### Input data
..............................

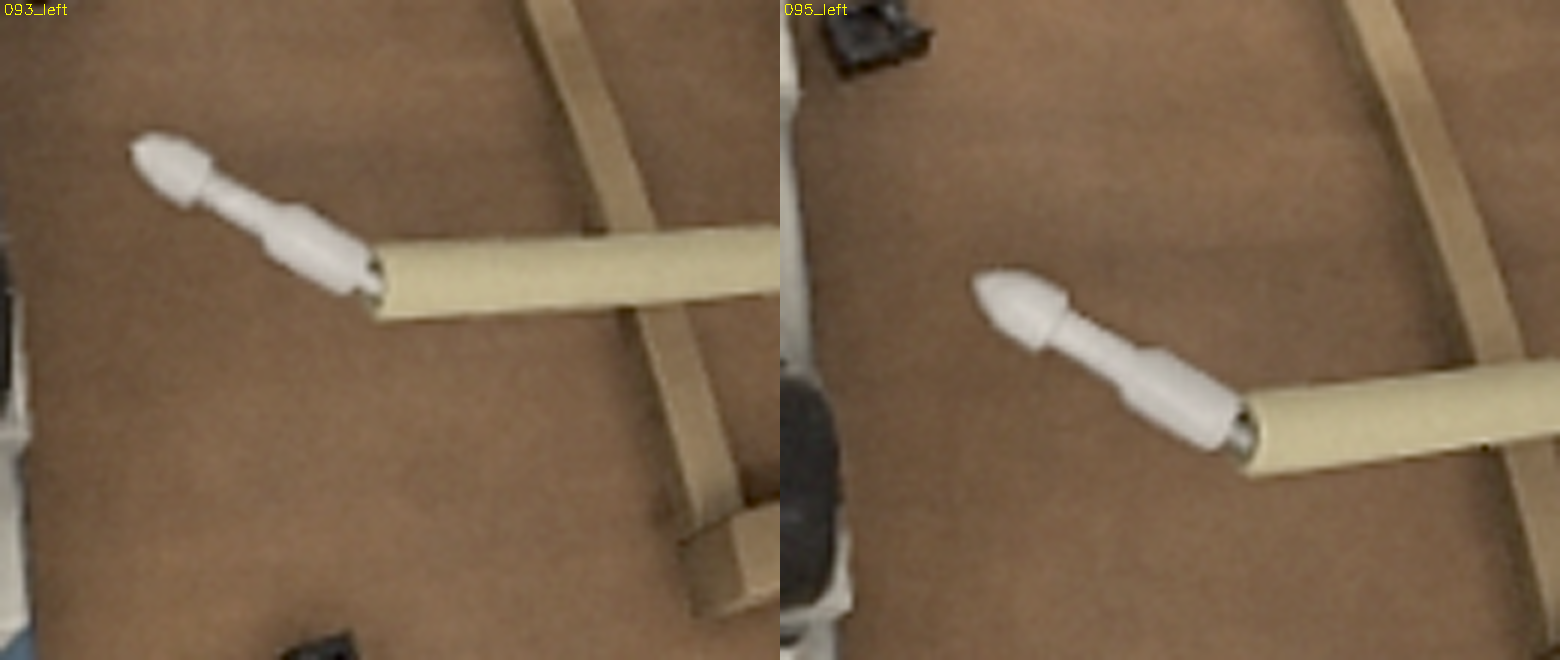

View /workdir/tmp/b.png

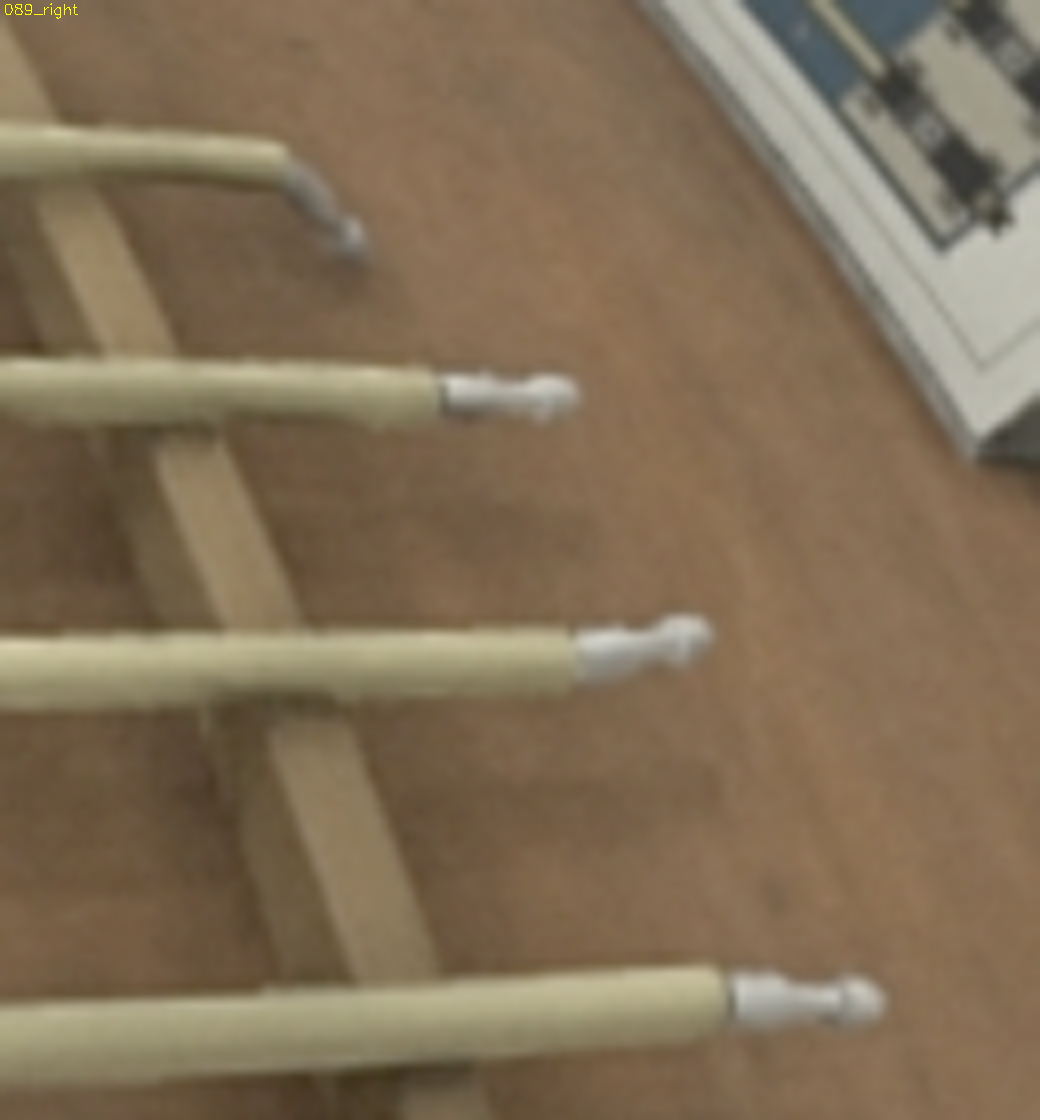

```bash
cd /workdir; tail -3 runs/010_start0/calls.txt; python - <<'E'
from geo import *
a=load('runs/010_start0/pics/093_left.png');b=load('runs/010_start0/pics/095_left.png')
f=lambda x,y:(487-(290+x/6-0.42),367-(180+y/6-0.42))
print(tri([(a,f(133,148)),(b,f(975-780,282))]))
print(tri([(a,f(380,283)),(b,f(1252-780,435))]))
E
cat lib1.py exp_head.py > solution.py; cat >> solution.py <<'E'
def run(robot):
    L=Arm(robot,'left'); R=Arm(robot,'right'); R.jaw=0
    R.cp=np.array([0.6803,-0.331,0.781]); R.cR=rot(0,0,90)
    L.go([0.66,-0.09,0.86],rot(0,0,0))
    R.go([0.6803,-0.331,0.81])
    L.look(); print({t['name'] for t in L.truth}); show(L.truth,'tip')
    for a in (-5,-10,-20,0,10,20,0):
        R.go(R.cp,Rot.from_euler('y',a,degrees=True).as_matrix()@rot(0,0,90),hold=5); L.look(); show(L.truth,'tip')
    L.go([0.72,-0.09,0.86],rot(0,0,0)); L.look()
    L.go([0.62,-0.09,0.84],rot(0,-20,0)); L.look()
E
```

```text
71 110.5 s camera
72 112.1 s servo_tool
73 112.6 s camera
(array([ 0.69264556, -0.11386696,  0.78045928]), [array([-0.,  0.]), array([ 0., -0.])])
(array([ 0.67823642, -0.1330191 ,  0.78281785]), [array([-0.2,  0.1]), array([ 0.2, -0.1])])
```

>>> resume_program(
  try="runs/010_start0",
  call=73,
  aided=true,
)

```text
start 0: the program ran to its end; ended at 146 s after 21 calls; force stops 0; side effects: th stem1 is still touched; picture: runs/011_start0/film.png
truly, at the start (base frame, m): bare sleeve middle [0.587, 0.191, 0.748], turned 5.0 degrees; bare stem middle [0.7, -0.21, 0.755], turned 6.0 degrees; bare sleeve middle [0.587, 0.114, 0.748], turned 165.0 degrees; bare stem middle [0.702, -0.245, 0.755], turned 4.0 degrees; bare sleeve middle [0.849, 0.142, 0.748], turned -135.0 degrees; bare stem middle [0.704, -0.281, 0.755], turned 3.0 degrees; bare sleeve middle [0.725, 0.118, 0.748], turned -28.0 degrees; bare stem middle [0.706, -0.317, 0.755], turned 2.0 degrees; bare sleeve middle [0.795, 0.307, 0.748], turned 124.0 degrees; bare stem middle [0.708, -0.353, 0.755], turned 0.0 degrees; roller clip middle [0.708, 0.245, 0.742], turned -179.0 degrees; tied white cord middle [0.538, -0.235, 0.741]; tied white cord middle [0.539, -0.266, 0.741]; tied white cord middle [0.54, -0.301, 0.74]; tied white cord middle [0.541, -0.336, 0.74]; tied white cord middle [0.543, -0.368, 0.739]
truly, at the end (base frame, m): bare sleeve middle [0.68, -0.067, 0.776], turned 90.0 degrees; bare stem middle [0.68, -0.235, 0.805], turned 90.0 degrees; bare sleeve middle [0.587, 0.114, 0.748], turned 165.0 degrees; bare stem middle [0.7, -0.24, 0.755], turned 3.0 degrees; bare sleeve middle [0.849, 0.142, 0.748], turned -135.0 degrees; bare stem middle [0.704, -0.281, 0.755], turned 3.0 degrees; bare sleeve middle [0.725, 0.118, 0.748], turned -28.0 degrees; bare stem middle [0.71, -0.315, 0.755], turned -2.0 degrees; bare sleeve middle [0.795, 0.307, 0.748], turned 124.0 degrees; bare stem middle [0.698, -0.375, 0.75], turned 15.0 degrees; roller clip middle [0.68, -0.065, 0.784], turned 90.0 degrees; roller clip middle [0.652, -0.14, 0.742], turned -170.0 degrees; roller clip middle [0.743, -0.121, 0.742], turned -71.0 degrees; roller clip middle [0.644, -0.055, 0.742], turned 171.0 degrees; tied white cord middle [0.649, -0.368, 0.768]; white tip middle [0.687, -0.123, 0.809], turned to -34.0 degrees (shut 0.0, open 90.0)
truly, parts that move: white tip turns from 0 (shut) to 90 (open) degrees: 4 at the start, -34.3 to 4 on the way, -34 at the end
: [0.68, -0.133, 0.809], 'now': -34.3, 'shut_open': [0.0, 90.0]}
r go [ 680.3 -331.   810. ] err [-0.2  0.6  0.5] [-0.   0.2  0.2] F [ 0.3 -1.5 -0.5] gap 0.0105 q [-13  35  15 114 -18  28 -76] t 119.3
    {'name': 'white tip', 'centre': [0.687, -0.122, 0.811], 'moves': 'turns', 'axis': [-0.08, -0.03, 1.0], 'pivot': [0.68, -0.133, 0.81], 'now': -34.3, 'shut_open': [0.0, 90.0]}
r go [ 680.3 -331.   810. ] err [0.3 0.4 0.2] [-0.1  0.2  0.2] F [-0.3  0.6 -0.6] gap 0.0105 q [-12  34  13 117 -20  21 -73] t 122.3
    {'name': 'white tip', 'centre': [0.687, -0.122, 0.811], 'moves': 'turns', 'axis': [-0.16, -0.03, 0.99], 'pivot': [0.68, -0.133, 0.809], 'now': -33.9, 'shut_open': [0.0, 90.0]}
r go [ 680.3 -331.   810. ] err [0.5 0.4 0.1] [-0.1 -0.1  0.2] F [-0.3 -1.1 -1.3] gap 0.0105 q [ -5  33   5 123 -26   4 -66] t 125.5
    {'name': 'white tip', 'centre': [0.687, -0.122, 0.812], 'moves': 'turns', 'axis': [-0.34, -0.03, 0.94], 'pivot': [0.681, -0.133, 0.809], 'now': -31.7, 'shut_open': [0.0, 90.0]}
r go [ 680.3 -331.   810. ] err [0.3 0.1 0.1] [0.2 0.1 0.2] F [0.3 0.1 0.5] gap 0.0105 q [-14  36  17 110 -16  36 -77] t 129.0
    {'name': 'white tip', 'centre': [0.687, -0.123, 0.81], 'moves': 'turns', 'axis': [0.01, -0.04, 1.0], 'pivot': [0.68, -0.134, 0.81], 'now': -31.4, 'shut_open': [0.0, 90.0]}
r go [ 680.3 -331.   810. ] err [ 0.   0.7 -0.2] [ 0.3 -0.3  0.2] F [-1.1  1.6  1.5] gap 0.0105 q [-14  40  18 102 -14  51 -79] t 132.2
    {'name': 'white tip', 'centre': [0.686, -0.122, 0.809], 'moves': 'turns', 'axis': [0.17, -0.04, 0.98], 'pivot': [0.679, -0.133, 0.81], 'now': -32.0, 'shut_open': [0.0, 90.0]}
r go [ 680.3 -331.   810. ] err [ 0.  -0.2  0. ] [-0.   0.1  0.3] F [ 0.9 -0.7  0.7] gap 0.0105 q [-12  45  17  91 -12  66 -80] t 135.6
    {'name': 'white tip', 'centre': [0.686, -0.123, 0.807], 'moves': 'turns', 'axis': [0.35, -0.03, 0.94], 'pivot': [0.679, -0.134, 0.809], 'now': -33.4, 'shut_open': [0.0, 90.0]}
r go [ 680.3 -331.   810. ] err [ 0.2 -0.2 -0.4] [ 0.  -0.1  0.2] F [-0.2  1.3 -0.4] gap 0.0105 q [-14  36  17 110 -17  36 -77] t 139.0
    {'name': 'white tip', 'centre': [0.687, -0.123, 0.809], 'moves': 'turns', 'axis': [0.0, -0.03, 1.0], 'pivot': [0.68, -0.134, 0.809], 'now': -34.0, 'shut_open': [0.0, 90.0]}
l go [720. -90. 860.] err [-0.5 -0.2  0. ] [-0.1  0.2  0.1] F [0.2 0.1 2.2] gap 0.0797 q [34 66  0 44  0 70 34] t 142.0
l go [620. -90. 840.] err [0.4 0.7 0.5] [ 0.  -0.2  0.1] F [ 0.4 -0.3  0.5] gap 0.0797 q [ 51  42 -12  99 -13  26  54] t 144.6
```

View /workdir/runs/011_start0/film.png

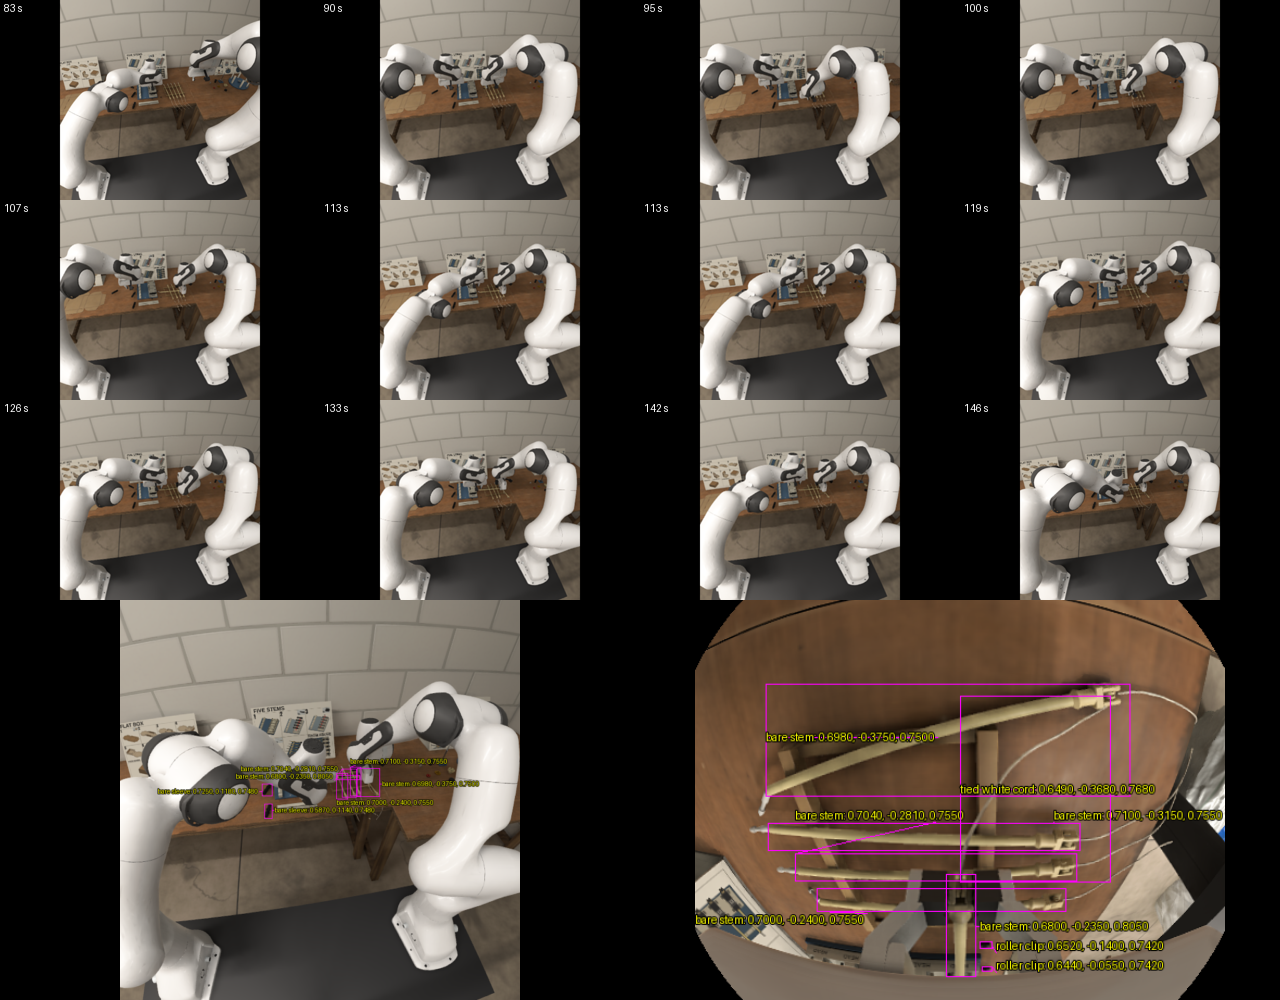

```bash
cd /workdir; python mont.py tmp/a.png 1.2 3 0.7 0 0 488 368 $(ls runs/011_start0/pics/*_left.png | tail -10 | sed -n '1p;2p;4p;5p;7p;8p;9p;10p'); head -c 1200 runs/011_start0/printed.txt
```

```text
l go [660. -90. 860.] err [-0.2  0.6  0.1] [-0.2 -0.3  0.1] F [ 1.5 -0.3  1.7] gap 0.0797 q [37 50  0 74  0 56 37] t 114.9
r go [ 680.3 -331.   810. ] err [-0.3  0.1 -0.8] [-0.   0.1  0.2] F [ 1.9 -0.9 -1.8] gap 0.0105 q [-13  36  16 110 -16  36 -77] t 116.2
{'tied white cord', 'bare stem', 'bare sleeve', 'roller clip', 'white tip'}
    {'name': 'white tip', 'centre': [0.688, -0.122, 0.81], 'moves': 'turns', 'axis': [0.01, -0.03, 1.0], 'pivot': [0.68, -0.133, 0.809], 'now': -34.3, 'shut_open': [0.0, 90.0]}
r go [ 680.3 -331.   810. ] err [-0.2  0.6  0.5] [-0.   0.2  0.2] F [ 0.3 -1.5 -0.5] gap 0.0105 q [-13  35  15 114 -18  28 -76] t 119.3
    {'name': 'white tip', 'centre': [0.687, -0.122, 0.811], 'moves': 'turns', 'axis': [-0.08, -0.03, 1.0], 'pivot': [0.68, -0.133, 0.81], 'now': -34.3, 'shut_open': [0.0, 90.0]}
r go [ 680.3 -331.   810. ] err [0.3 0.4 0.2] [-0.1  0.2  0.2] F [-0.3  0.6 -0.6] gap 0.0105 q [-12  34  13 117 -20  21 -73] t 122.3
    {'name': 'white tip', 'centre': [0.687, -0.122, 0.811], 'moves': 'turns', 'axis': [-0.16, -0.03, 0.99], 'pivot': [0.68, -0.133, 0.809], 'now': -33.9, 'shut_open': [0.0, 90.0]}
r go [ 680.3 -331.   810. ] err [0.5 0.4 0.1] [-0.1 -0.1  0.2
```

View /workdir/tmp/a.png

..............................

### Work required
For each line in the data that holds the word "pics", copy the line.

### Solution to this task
a=load('runs/010_start0/pics/093_left.png');b=load('runs/010_start0/pics/095_left.png')
cd /workdir; python mont.py tmp/a.png 1.2 3 0.7 0 0 488 368 $(ls runs/011_start0/pics/*_left.png | tail -10 | sed -n '1p;2p;4p;5p;7p;8p;9p;10p'); head -c 1200 runs/011_start0/printed.txt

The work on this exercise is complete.